Among other security features is support for remote attestation, a component of trusted computing allowing systems to give reliable and secure information over a network about the software they are running, as a kind of authentication to block access from rogue systems. There is also support for the full gamut of biometric authentication, including fingerprint, iris, voice, and face, so it is fair to say Qualcomm has thrown the kitchen sink at security. Whether that means it has shut off all conceivable threats is another matter.

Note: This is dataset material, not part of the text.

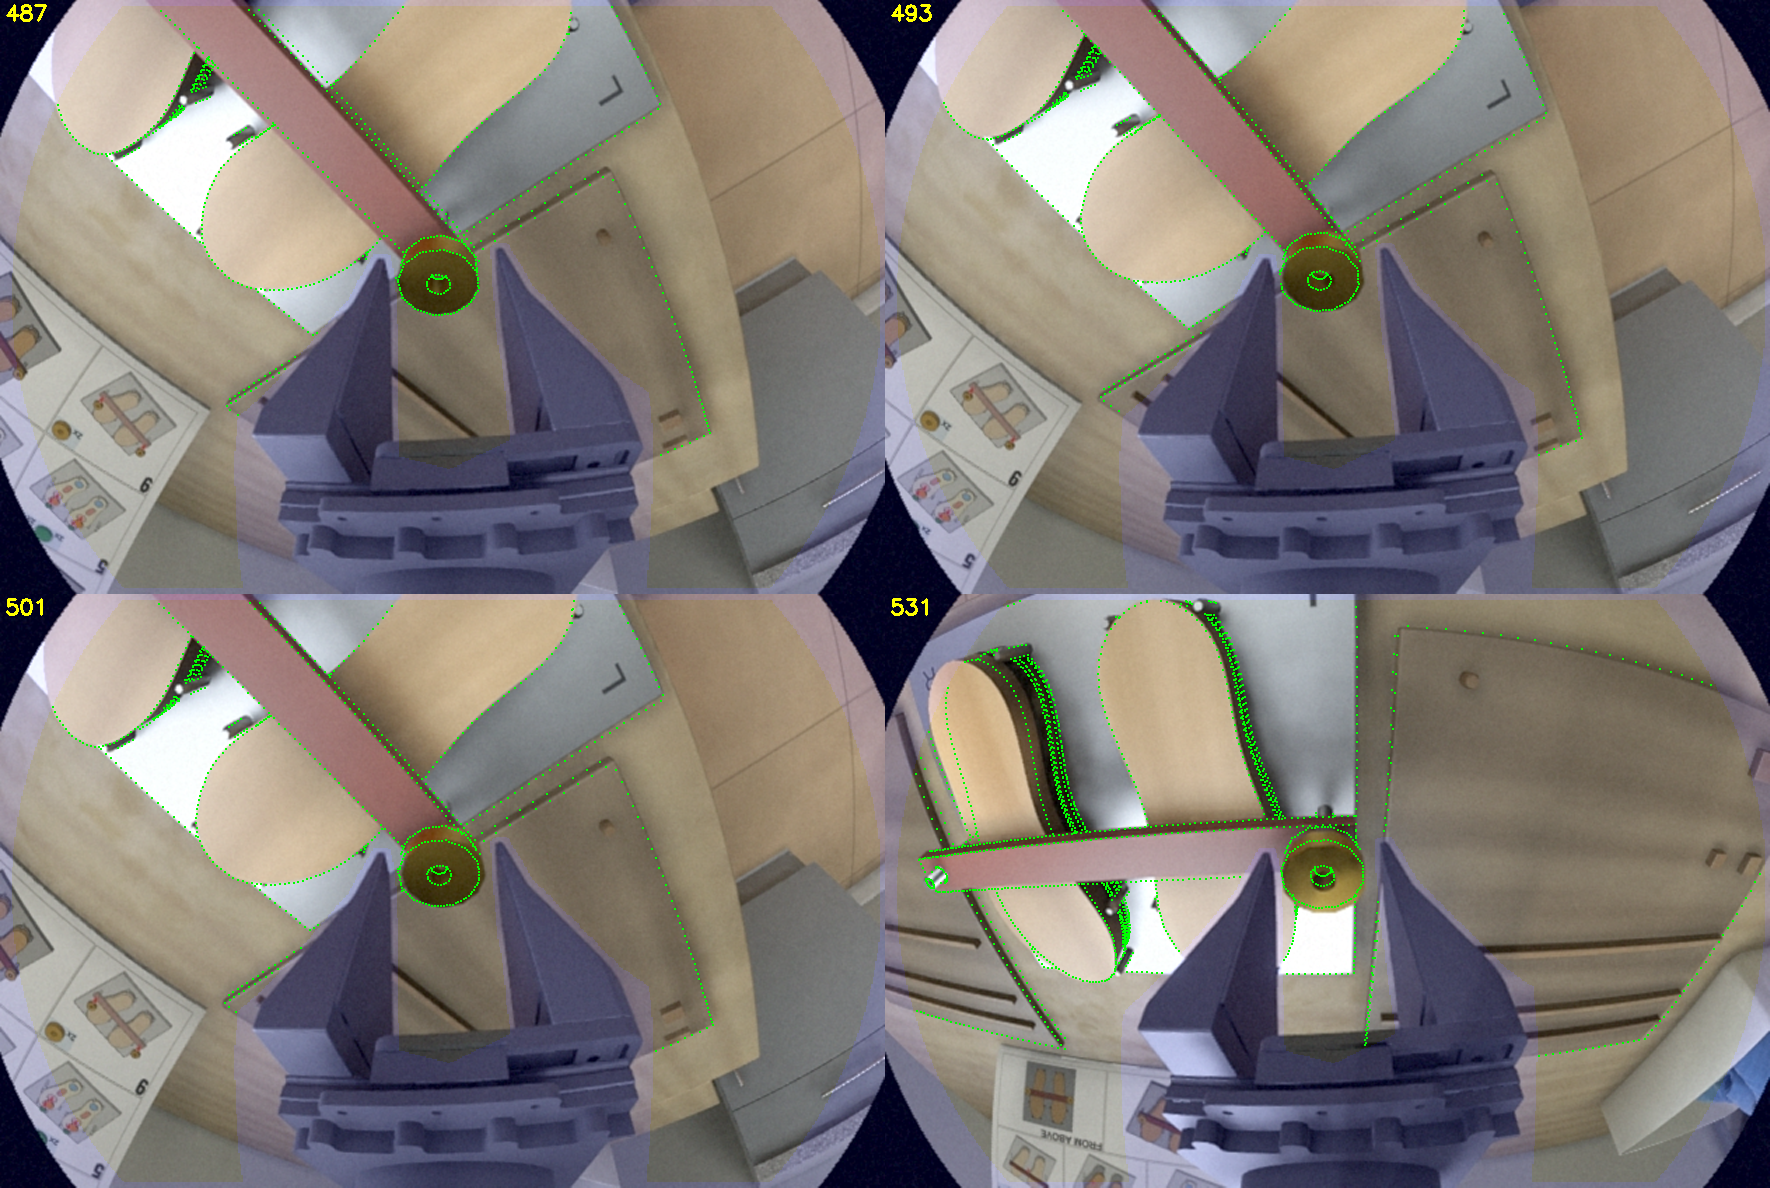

Of the prospective use cases it is worth considering automotive because five months earlier in January 2020 Qualcomm launched its Snapdragon Ride platform, comprising systems-on-chip (SoCs) and a software stack for autonomous driving, specifically the ADAS (Advanced Driver Assistance Systems) that can be used in vehicles at present. Qualcomm claimed at the time however that the platform was not only capable of supporting permissible ADAS functions such as automatic emergency braking and lane keeping assist, but also in principle advanced Level 4 and Level 5 fully autonomous driving.
We are sceptical of that latter claim, especially as Qualcomm then identified autonomous driving as one of the targets for the latest RB5 platform. This implies that the more advanced vision capabilities of RB5 will be needed for autonomous driving, so that the Ride platform on its own cannot have been fully fit for the purpose.
We naturally asked Qualcomm to clarify this and explain how Ride and RB5 would coexist in future automotive systems, but had no reply in time for publication. Still, Qualcomm is not alone in over stating the capabilities of autonomous platforms, or underestimating the complexities of full blown self-driving without constraints over location or situation. This will not stop the platforms playing a major role in future automotive systems.
Another big target use case is the drone field, where Nokia has been stepping up activities lately, for example through a recently announced collaboration with the Indian Institute of Science (IISc) to establish a ‘center of excellence’ for networked robotics. The main focus is on 5G-connected drones in smart agriculture and emergency services, where many of the processes rely on high resolution vision, if not always on low latency.
Nokia already collaborates on several robotics or industrial control projects, including one also involving GE Digital over industrial internet of things (IIoT) applications. Developments around the RB5 platform will be followed closely within this Indian collaboration.